Atsuo Inoue (井上 篤夫/いのうえあつお?, born July 15, 1947) is a Japanese writer and translator. He is regarded as an expert on cinema and works of Frank Capra.[1] and the author of Aiming High—A Biography of Masayoshi Son.
Biography[edit source]
Inoue was born in Gifu Prefecture, Japan, during the baby boom that took place after World War II. Many of his classes at Waseda University were cancelled due to student protests.
Beginning of career as reporter[edit source]
Inoue began writing magazine articles while he was in college and drafted articles for Weekly Playboy magazine, a leading magazine in Japan. Over the course of his career, he lived in the USA and interviewed many celebrities, including George Harrison, Jeffrey Archer, Brooke Shields, Muhammad Ali, Irving Wallace and Jack Carter, the son of President Jimmy Carter. His articles were published for the Weekly Playboy. In 1987, he published Winners of Young American Entrepreneurs, which is based on interviews with Bill Gates of Microsoft and Ted Turner, a founder of CNN.

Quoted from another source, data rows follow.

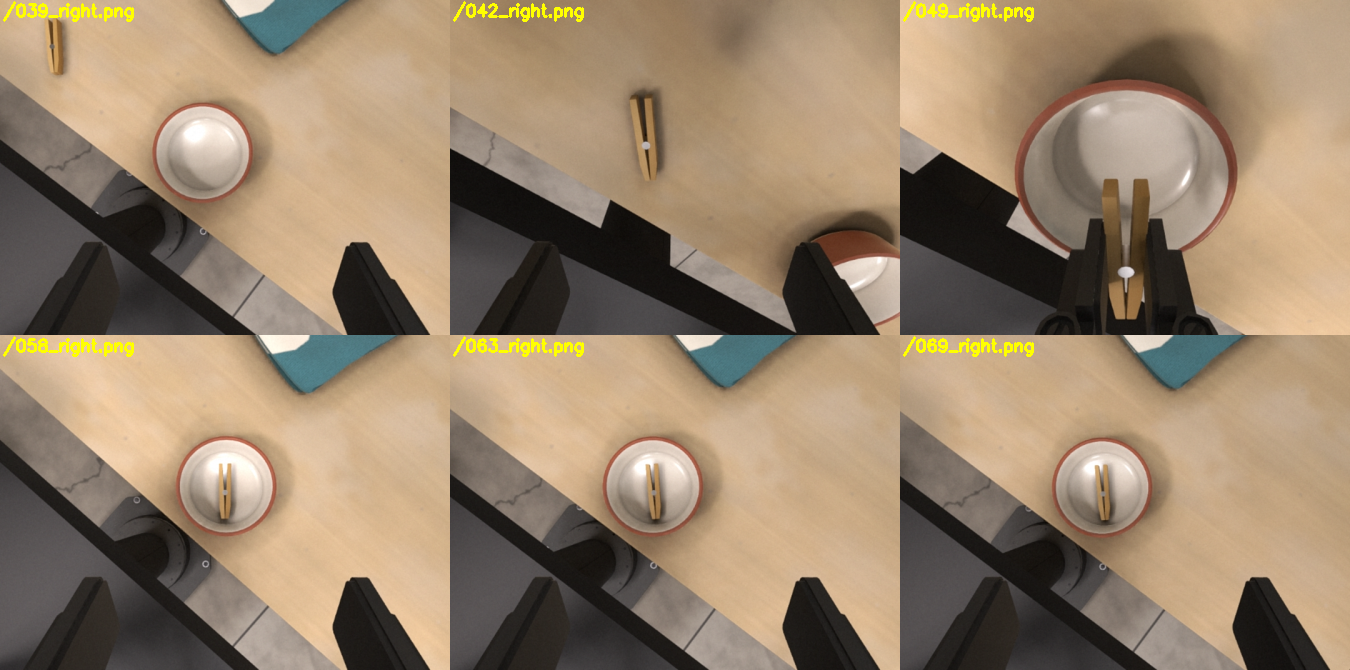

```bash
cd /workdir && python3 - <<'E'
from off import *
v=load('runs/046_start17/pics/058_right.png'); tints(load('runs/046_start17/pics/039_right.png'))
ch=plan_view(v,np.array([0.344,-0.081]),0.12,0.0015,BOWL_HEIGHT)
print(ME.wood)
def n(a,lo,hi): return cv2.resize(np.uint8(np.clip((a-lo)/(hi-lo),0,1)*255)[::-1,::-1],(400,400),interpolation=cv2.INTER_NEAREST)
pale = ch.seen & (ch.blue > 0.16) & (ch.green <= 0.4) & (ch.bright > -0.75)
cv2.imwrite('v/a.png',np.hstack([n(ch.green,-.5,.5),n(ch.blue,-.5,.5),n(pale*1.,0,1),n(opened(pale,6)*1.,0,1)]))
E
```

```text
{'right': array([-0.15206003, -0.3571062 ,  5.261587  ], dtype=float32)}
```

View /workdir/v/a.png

Series of publishing[edit source]
Upon returning to Japan, Inoue translated and published books of poetry written by Nancy Woods, Dancing Moons and Shaman’s Circle. Inoue interviewed friends and family of Marilyn Monroe to publish Recollection of Marilyn Monroe which tells the life story of the world-famous actress. In 2004, Inoue published the best seller Aiming High — A Biography of Masayoshi Son,[2] to tell the story of the SoftBank Corporation founder. Inoue has also translated a great number of literary works and biographies.
Recognition[edit source]
Wired– The Short Life and Fast Times of John Belushi by Bob Woodward,1985(Japanese translation) [3]
Winners of Young American Entrepreneurs by KK Bestsellers 1987
There Is the Friendship in Boston by Kawade Shobo 1990
Recollection Marilyn Monroe by Shueisha Bunko 1998
Shaman’s Circle by Nancy Woods 1998 (translation)
What Dogs Teach Us – Life’s Lessons Learned from Our Best Friends by Glenn Dromgoole 2003 (translation)
English Bouquet by Jitsugyo no Nihon Sha 2004
Ultimate Marilyn Monroe by SoftBank Creative 2006
American Origin –Going Boston to Learn Future of Japan by SoftBank Creative 2007
Dancing Moons by Nancy Woods 2007 (Japanense translation)
Political Sex Appeal – U.S. President and Hollywood by Shincho Bunko 2008 [4]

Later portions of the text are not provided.